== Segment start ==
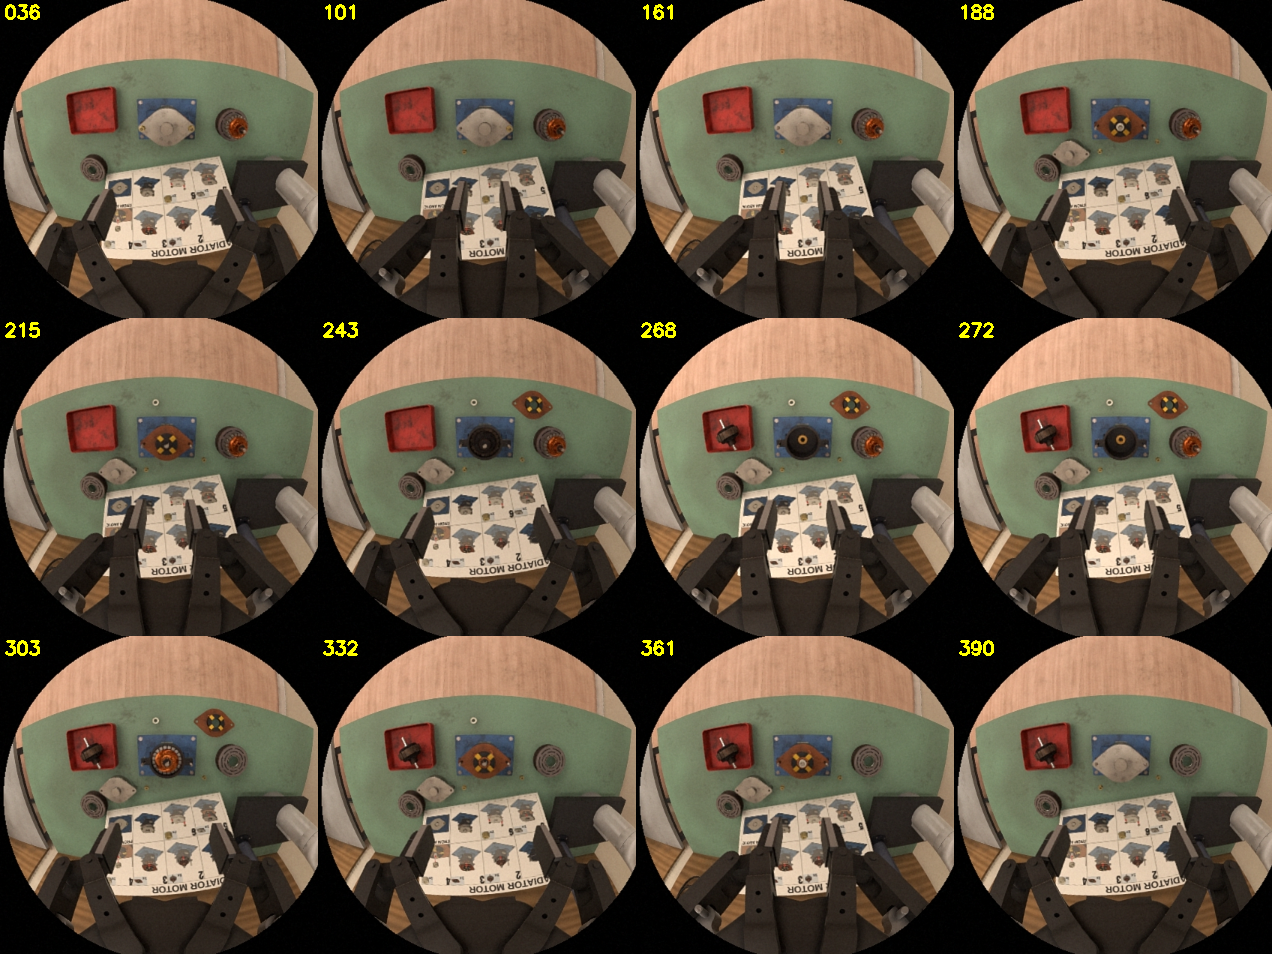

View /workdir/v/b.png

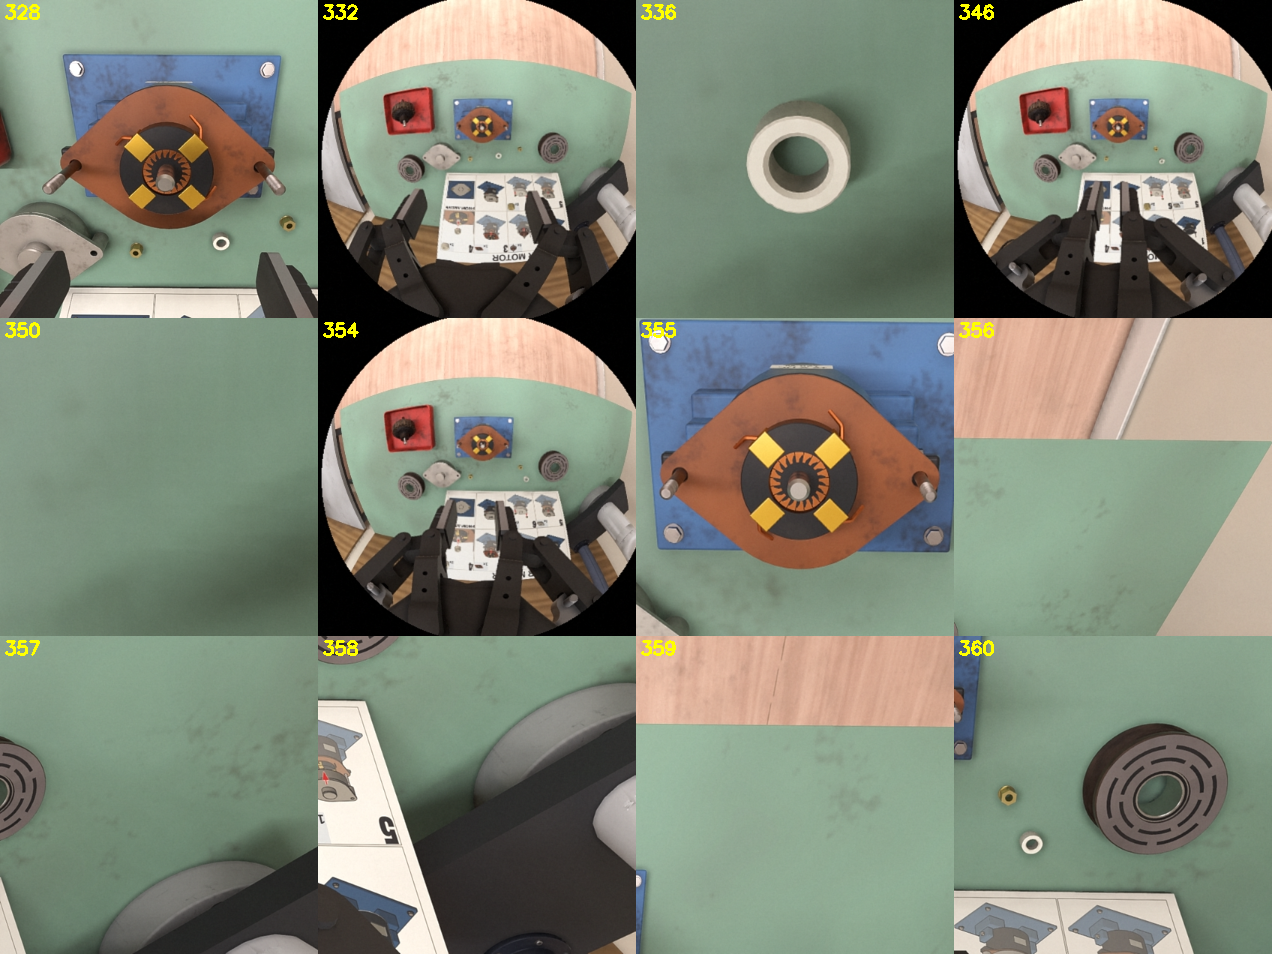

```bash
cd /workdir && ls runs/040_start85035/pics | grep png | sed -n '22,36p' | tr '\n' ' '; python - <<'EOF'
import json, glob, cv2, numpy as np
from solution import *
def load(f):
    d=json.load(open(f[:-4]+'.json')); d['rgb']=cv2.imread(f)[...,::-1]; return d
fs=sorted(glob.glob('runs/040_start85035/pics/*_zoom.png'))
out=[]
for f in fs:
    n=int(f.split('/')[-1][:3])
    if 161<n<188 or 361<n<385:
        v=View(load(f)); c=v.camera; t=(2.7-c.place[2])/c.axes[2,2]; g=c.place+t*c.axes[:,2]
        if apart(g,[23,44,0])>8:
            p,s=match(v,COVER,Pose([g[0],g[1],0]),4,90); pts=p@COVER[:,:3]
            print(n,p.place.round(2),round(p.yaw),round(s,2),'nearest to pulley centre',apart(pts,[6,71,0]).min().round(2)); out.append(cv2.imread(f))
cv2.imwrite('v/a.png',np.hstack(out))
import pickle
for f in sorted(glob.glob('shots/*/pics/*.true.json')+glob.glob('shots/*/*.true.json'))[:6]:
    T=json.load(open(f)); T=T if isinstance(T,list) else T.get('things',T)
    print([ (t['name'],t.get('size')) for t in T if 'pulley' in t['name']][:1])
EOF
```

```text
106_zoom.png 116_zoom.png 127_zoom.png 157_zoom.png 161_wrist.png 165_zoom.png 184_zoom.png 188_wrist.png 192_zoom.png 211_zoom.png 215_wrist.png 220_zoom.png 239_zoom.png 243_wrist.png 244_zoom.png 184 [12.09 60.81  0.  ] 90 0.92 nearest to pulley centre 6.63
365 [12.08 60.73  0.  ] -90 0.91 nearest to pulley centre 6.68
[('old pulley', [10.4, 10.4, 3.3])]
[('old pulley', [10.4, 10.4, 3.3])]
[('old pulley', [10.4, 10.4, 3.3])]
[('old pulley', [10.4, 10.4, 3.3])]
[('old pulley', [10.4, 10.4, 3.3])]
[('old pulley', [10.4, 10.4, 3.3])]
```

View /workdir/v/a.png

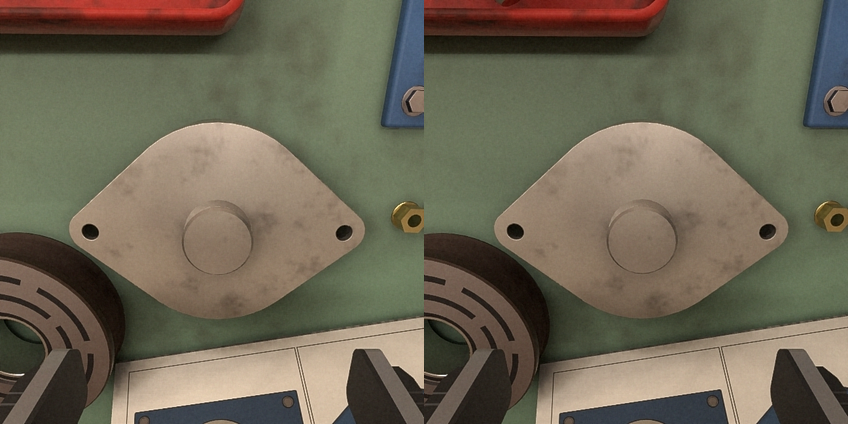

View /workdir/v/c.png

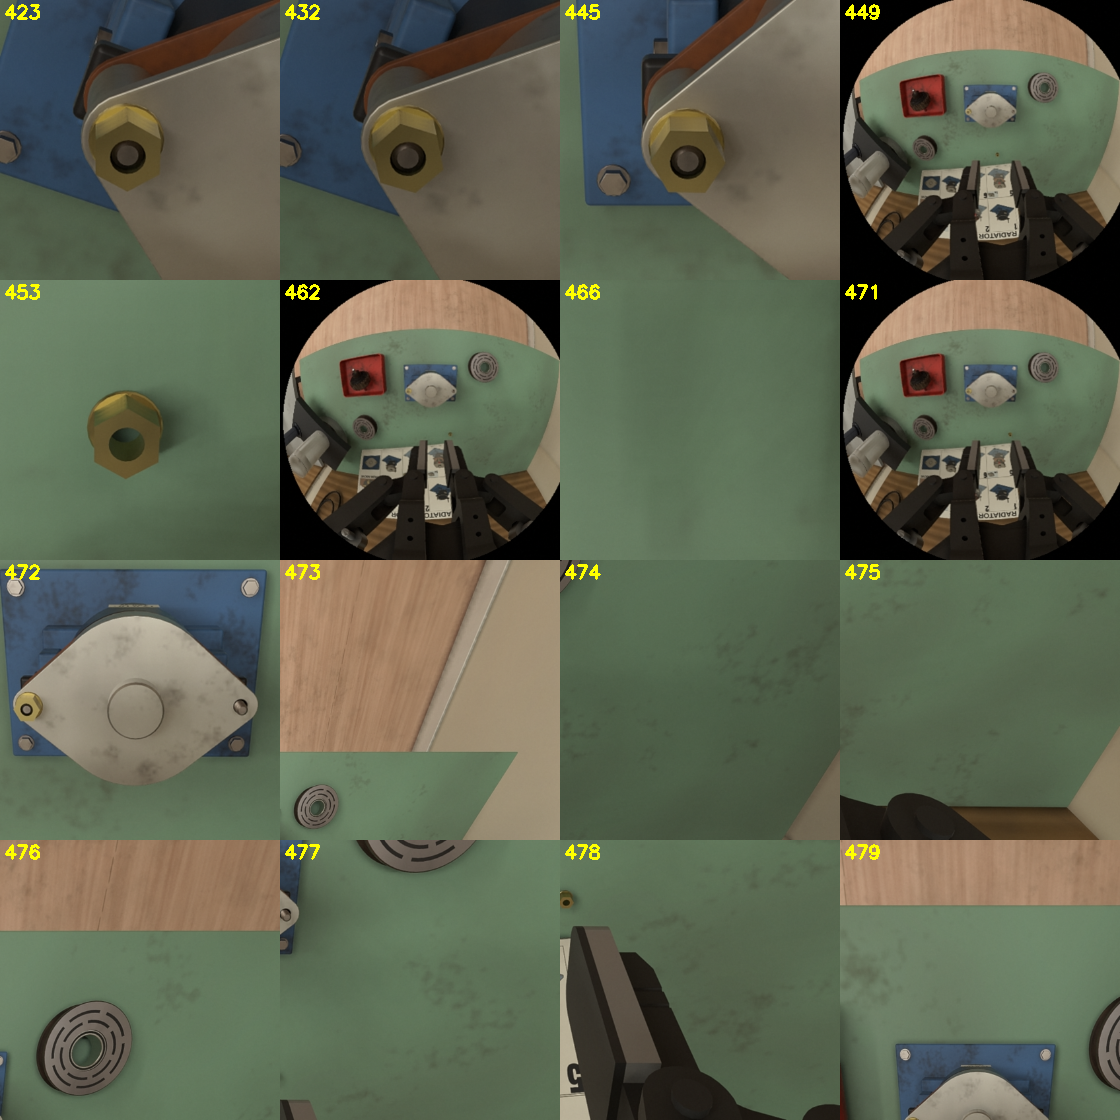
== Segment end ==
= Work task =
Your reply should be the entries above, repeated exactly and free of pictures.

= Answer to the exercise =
View /workdir/v/b.png


```bash
cd /workdir && ls runs/040_start85035/pics | grep png | sed -n '22,36p' | tr '\n' ' '; python - <<'EOF'
import json, glob, cv2, numpy as np
from solution import *
def load(f):
    d=json.load(open(f[:-4]+'.json')); d['rgb']=cv2.imread(f)[...,::-1]; return d
fs=sorted(glob.glob('runs/040_start85035/pics/*_zoom.png'))
out=[]
for f in fs:
    n=int(f.split('/')[-1][:3])
    if 161<n<188 or 361<n<385:
        v=View(load(f)); c=v.camera; t=(2.7-c.place[2])/c.axes[2,2]; g=c.place+t*c.axes[:,2]
        if apart(g,[23,44,0])>8:
            p,s=match(v,COVER,Pose([g[0],g[1],0]),4,90); pts=p@COVER[:,:3]
            print(n,p.place.round(2),round(p.yaw),round(s,2),'nearest to pulley centre',apart(pts,[6,71,0]).min().round(2)); out.append(cv2.imread(f))
cv2.imwrite('v/a.png',np.hstack(out))
import pickle
for f in sorted(glob.glob('shots/*/pics/*.true.json')+glob.glob('shots/*/*.true.json'))[:6]:
    T=json.load(open(f)); T=T if isinstance(T,list) else T.get('things',T)
    print([ (t['name'],t.get('size')) for t in T if 'pulley' in t['name']][:1])
EOF
```

```text
106_zoom.png 116_zoom.png 127_zoom.png 157_zoom.png 161_wrist.png 165_zoom.png 184_zoom.png 188_wrist.png 192_zoom.png 211_zoom.png 215_wrist.png 220_zoom.png 239_zoom.png 243_wrist.png 244_zoom.png 184 [12.09 60.81  0.  ] 90 0.92 nearest to pulley centre 6.63
365 [12.08 60.73  0.  ] -90 0.91 nearest to pulley centre 6.68
[('old pulley', [10.4, 10.4, 3.3])]
[('old pulley', [10.4, 10.4, 3.3])]
[('old pulley', [10.4, 10.4, 3.3])]
[('old pulley', [10.4, 10.4, 3.3])]
[('old pulley', [10.4, 10.4, 3.3])]
[('old pulley', [10.4, 10.4, 3.3])]
```

View /workdir/v/a.png


View /workdir/v/c.png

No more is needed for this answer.